Religious doctrine taught that labour shaped the soul.

The Protestant work ethic framed hard work as moral evidence of a righteous life.

In Confucianism, diligent effort cultivated both personal integrity and social harmony.

Across continents and cultures, purpose was equated with doing your part, in service of something greater than yourself.

The Industrial Shift: Output Equals Worth

The Industrial Revolution intensified the relationship between work and identity. Factories needed consistent output.

Governments measured progress by productivity. Human value became increasingly tied to how much one could do, build or sell.

Capitalism went further still: work became the very core of identity. You worked to earn, earned to consume, consumed to find purpose and were told you’d never quite arrived. Because there was always more to want, more to chase, more to prove.

The Purpose Crisis: A Society Adrift

Today, many are beginning to question that old story. Rising burnout, “quiet quitting” and disillusionment reflect a deeper truth: tying purpose solely to labour has left people spiritually undernourished.

What happens when you give your life to work and still feel empty?

What happens when AI arrives to do that work faster, cheaper and without fatigue?

The Illusion of “More”

The pursuit of “more” has shaped modern life, but it has also masked what truly gives it meaning.

On the Indonesian island of Sumba, near Bali, people live simply and in harmony with their environment.

With little in the way of material possessions, their lives overflow with connection, ritual, and belonging.

Purpose there is not tied to output or status, but to relationships with each other, with the land and with the sacred rhythms of life.

It is a reminder: for most of human history, we have known how to live meaningfully with far less.

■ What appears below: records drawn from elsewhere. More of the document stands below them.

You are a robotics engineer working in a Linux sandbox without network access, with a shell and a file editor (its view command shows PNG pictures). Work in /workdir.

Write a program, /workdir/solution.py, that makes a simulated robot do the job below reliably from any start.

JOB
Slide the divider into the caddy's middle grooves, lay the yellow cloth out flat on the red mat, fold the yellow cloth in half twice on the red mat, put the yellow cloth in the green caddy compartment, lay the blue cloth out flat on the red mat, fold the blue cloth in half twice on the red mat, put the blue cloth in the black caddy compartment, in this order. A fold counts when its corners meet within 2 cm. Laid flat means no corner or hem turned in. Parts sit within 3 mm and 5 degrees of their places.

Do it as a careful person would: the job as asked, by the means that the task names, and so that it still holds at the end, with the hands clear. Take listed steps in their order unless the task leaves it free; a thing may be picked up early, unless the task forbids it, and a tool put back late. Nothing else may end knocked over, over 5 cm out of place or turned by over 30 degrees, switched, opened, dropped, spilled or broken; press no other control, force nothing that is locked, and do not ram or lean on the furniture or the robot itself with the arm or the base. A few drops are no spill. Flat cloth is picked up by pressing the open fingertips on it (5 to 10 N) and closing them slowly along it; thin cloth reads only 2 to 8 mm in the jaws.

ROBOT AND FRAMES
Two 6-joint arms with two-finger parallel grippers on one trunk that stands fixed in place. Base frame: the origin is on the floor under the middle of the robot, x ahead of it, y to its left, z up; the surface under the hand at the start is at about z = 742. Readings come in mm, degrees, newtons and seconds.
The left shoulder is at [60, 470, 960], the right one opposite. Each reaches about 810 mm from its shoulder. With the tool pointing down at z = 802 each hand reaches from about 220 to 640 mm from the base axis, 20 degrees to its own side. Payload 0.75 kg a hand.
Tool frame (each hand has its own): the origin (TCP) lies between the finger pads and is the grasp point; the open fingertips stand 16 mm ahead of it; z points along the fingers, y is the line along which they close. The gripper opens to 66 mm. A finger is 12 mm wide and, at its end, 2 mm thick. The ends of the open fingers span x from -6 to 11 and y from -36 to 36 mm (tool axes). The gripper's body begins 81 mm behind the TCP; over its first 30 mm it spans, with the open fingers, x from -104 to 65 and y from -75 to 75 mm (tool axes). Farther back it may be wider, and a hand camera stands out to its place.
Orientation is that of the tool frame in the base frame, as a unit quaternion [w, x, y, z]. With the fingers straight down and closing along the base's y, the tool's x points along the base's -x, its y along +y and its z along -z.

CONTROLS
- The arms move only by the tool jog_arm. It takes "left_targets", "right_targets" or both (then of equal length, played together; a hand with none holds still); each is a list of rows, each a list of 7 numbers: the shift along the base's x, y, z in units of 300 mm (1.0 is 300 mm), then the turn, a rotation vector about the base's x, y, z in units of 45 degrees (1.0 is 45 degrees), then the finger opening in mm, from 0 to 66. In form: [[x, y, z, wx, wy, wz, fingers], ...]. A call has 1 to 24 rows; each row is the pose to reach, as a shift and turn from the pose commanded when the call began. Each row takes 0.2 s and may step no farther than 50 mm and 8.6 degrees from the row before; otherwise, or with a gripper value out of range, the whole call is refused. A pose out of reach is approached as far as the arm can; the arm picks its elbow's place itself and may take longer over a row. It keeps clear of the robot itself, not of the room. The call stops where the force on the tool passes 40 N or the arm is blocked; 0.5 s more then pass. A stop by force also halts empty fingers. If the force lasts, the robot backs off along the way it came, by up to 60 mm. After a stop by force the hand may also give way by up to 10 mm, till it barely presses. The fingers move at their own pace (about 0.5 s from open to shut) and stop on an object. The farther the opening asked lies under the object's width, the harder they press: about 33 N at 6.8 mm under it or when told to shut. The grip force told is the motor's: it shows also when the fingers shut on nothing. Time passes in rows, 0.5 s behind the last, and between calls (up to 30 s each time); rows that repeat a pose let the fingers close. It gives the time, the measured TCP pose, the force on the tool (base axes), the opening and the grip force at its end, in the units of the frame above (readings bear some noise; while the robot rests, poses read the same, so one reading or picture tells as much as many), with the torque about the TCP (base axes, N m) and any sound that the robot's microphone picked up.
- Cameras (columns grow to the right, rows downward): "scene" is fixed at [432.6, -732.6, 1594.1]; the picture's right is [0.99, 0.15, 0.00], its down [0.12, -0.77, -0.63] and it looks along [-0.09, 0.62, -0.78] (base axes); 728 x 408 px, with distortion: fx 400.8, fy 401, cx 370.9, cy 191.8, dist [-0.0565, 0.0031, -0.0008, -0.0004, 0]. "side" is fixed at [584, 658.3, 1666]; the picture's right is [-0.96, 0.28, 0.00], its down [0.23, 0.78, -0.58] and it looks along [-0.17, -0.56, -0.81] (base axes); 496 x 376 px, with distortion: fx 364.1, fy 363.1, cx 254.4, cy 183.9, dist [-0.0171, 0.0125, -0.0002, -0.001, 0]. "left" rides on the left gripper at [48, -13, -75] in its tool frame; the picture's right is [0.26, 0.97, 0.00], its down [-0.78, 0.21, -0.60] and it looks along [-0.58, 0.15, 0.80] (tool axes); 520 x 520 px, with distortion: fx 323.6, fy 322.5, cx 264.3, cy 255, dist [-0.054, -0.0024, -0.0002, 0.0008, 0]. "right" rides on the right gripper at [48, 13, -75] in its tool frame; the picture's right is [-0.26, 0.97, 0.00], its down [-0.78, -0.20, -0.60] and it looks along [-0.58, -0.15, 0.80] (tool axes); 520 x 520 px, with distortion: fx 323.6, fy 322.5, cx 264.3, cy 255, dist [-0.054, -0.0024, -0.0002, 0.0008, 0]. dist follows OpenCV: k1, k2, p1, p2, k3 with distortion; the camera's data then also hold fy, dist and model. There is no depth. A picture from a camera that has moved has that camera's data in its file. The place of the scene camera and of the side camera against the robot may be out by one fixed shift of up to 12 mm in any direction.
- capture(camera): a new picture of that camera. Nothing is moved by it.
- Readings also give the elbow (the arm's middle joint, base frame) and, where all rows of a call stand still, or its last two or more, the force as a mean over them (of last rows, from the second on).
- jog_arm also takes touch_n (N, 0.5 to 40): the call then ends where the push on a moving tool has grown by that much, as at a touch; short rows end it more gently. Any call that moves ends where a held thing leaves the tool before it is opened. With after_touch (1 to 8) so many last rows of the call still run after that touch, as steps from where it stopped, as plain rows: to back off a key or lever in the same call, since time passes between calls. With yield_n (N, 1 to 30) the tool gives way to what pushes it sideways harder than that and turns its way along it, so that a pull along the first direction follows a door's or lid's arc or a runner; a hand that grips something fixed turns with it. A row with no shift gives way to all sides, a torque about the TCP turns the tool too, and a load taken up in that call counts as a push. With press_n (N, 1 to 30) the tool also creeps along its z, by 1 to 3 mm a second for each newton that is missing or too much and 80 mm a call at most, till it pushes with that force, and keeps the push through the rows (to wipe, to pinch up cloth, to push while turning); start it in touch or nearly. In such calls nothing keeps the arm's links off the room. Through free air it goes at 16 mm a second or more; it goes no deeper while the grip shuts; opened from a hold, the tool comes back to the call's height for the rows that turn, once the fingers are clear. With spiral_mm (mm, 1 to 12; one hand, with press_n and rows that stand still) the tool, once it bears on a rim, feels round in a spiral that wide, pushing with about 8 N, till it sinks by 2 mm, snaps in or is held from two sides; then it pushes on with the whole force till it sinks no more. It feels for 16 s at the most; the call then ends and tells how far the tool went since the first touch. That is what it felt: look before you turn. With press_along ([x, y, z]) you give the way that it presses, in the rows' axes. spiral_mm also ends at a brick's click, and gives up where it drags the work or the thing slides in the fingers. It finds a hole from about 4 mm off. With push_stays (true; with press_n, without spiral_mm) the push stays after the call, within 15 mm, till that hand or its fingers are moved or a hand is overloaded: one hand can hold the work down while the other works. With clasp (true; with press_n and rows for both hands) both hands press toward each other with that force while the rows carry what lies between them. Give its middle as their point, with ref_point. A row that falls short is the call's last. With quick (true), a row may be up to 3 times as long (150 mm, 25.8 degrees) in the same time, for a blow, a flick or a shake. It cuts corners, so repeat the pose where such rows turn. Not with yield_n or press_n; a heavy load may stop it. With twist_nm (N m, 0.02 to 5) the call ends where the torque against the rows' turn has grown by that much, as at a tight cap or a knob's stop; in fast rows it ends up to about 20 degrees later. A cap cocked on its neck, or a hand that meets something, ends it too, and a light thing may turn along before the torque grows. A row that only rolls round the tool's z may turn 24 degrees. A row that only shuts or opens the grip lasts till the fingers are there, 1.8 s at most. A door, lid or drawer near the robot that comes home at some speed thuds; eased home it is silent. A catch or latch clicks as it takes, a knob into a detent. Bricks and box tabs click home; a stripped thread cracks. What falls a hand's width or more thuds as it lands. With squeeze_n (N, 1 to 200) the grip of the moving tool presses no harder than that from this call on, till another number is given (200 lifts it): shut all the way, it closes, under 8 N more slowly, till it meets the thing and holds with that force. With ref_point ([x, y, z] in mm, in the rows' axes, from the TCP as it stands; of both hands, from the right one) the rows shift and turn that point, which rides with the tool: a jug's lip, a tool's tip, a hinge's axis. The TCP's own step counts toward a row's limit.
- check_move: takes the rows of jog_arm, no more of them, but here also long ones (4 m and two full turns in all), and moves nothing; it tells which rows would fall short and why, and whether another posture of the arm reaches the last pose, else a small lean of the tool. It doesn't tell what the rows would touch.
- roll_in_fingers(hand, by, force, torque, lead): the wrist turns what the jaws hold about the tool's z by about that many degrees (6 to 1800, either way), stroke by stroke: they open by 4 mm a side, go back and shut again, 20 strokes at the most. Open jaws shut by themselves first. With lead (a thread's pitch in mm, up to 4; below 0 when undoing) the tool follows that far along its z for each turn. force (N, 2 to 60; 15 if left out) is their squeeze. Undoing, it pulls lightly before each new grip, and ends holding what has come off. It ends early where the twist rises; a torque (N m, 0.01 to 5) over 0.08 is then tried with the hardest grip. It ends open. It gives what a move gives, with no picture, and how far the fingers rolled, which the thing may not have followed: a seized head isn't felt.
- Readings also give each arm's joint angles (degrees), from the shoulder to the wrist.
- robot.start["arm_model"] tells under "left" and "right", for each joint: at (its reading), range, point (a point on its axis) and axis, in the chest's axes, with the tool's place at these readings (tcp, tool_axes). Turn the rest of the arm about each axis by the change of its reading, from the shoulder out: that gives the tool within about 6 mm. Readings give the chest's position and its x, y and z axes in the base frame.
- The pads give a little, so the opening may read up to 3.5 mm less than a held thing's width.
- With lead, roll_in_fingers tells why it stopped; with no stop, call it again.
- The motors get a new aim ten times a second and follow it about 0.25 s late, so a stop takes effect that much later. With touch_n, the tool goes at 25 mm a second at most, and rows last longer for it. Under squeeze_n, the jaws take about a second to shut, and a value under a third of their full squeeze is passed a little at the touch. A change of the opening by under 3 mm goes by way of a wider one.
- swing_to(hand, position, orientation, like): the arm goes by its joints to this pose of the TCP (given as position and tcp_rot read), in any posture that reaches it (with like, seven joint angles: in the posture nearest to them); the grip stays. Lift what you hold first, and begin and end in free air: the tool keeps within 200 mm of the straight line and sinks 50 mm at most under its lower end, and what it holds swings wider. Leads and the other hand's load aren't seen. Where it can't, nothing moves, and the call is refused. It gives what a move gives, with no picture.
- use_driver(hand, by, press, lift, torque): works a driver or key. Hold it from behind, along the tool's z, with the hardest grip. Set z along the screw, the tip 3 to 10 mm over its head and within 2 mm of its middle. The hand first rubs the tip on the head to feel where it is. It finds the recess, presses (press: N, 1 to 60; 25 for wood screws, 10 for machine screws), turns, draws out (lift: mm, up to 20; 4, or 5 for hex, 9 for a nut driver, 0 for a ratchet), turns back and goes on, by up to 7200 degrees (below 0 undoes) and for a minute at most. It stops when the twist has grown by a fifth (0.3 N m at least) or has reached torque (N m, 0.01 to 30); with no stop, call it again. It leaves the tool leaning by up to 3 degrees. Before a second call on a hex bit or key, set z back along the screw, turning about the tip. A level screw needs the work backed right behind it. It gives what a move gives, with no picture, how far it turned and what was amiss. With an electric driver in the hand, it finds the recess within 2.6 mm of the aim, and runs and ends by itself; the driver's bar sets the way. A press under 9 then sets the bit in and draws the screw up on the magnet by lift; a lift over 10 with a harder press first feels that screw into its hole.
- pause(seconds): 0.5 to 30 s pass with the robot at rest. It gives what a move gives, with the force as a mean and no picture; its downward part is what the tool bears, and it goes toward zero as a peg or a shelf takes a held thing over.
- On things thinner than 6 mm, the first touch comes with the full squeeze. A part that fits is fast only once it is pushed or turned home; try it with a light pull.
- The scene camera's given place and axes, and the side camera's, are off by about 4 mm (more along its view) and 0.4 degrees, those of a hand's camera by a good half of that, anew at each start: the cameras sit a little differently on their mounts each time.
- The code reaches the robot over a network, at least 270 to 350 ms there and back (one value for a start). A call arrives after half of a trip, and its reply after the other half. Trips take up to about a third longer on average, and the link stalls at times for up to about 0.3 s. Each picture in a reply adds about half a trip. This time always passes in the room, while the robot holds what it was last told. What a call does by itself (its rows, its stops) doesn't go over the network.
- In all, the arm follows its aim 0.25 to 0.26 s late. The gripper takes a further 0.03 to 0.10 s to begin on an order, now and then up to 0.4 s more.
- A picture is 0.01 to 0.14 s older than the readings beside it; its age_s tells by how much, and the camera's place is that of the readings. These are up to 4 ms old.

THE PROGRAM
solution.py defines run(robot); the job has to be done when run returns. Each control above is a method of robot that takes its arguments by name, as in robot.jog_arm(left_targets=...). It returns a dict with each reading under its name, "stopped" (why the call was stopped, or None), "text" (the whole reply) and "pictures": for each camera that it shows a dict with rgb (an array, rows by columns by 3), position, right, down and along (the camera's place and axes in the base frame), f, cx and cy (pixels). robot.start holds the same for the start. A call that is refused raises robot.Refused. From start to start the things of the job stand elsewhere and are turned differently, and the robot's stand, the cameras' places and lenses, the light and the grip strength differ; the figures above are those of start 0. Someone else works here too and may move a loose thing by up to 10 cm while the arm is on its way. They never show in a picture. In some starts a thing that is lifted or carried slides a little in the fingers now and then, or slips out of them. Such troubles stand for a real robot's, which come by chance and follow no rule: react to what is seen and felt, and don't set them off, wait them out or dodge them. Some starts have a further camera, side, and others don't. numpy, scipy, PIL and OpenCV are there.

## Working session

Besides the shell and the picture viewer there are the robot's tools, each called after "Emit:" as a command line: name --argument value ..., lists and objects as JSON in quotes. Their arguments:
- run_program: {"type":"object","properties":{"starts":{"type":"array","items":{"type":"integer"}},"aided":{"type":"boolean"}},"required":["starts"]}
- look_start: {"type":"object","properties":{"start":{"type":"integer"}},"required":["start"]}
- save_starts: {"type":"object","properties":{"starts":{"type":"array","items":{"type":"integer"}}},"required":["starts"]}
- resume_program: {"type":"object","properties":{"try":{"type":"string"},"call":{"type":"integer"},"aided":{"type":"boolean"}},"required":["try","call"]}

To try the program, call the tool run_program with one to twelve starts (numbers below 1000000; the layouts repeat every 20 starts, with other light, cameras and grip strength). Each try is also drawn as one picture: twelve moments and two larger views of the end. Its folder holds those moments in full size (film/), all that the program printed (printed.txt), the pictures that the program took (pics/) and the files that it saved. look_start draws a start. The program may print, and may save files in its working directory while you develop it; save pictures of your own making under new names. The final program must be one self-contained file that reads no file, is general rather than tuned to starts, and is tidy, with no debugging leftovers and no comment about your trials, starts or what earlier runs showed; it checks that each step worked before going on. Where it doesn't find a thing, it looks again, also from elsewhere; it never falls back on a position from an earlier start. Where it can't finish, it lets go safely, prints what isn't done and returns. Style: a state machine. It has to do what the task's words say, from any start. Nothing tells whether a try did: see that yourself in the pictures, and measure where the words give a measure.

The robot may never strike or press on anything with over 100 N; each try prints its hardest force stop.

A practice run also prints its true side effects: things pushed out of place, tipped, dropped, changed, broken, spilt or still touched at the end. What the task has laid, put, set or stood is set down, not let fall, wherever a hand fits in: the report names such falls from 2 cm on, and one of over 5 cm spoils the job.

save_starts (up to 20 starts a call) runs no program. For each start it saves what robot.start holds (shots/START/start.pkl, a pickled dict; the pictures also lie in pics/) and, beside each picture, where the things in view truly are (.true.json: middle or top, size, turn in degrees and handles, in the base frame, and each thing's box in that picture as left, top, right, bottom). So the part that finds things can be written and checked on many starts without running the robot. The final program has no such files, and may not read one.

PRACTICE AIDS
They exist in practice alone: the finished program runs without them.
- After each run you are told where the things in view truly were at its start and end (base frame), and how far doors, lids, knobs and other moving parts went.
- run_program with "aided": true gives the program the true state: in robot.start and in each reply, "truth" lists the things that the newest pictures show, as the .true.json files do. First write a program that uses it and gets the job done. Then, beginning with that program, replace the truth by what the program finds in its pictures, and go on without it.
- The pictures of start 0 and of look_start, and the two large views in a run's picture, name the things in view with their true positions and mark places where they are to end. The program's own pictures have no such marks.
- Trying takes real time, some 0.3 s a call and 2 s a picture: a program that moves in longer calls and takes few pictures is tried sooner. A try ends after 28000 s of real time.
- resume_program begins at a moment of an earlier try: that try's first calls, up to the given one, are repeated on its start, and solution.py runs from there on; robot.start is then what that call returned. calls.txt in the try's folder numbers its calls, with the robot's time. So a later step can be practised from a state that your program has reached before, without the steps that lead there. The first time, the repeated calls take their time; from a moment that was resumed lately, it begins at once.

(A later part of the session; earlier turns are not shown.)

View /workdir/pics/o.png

Purpose has never required busyness or accumulation. It has required presence.

The AI Disruption: A New Question

AI is not just changing how we work, it is reshaping why we work.

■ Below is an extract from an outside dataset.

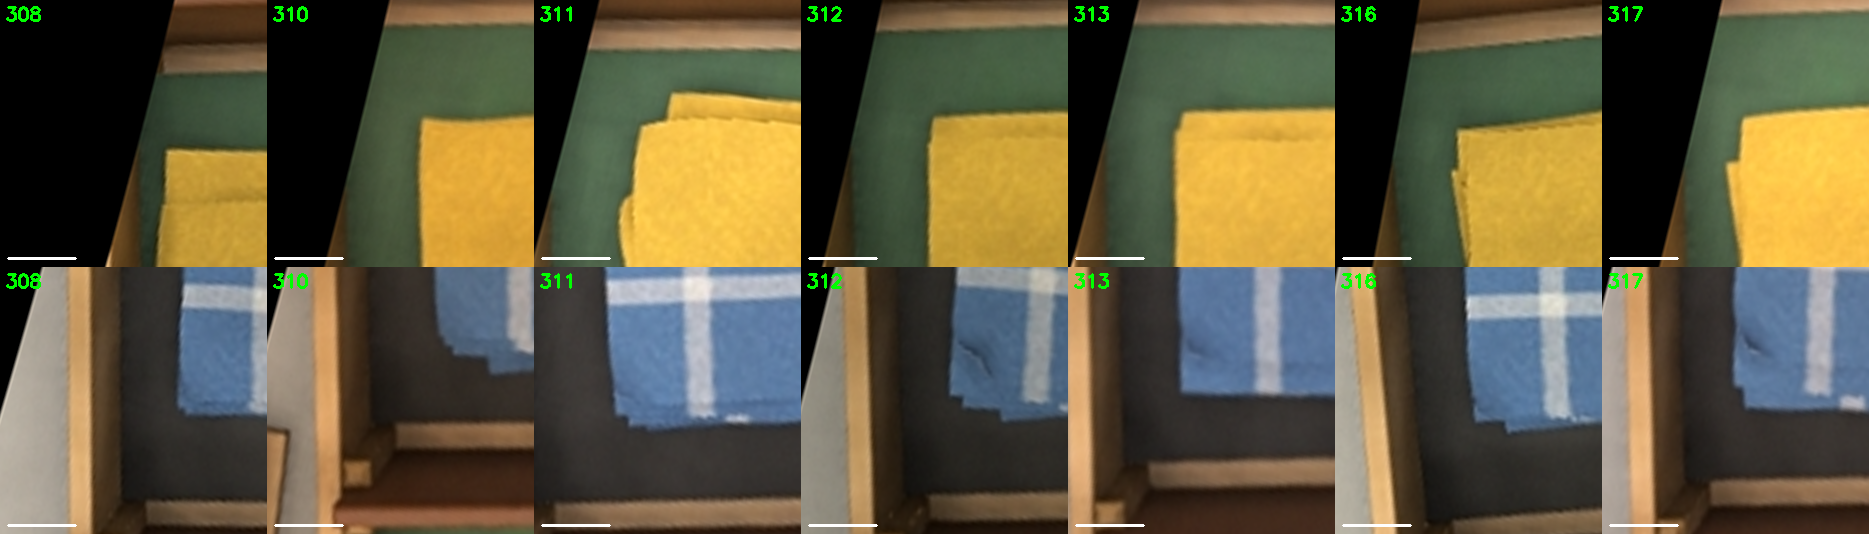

As automation increasingly handles what once defined our days, it disrupts the long-held belief that labour is our only path to meaning.

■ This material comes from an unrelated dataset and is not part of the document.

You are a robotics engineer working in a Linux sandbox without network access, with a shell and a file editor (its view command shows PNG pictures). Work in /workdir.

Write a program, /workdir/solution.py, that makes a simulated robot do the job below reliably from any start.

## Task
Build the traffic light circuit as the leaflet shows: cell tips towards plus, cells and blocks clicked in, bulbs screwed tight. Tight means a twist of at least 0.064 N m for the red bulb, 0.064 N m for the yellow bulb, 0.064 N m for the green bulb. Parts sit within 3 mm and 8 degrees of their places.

Even tech experts describe the shift as “profound and a little bit scary.” AI may bring shorter workweeks, earlier retirements and vast changes to employment. But beneath these practical implications lies something more fundamental:

If work no longer defines who we are, what will?

Purpose Beyond Productivity

Perhaps the answer isn’t new; it’s something older we’ve forgotten.

Purpose doesn’t begin with production. It begins with being human.

It comes from:

  • Connection: with people, places, and ideas

  • Creation: expressing beauty, meaning, and originality

  • Contribution: giving time, care and support

  • Growth: learning, healing and becoming

  • Wonder: experiencing awe, seeking truth

Work has always been just one avenue to these deeper sources. Now, freed from the survival-driven imperative to work endlessly, we may rediscover them in new ways.

What Comes Next?

We’re entering a time of great unlearning and great remembering.

A time to loosen the grip of productivity as our only metric of worth. A time to remember that purpose is not assigned by titles or salaries, but discovered in curiosity, connection and care.

The way people live in remote islands teaches us that fulfilment is not born from excess, but from enoughness.

The future, perhaps, is not about building more, but about remembering what already matters.

Let us not wait for AI to take over to ask the questions we’ve always needed to ask.

Let us reimagine purpose on our own terms and reclaim the stillness, the slowness and the wonder that makes life truly rich.

What do you think? How will we find meaning as work fades from the centre of our lives?

Sources:

  • Caredda, S. (2020). A brief history of work.

  • Encyclopaedia Britannica. (n.d.). Work: Economics.

  • Gates, B. (2024). The age of AI has begun.

  • Lena Peller. (2024). Purpose: Re-purposing the meaning of work in our life.

  • Lifeline Australia. (n.d.). Finding purpose and meaning in your work.

  • Notre Dame Center for Social Concerns. (2024). Purpose in work and life.

  • Revisiontown. (n.d.). What is work? Exploring the meaning, history, and future of work in America.

  • Zubieta, R., & Iancu, D. (2019). The evolution of the meaning of work.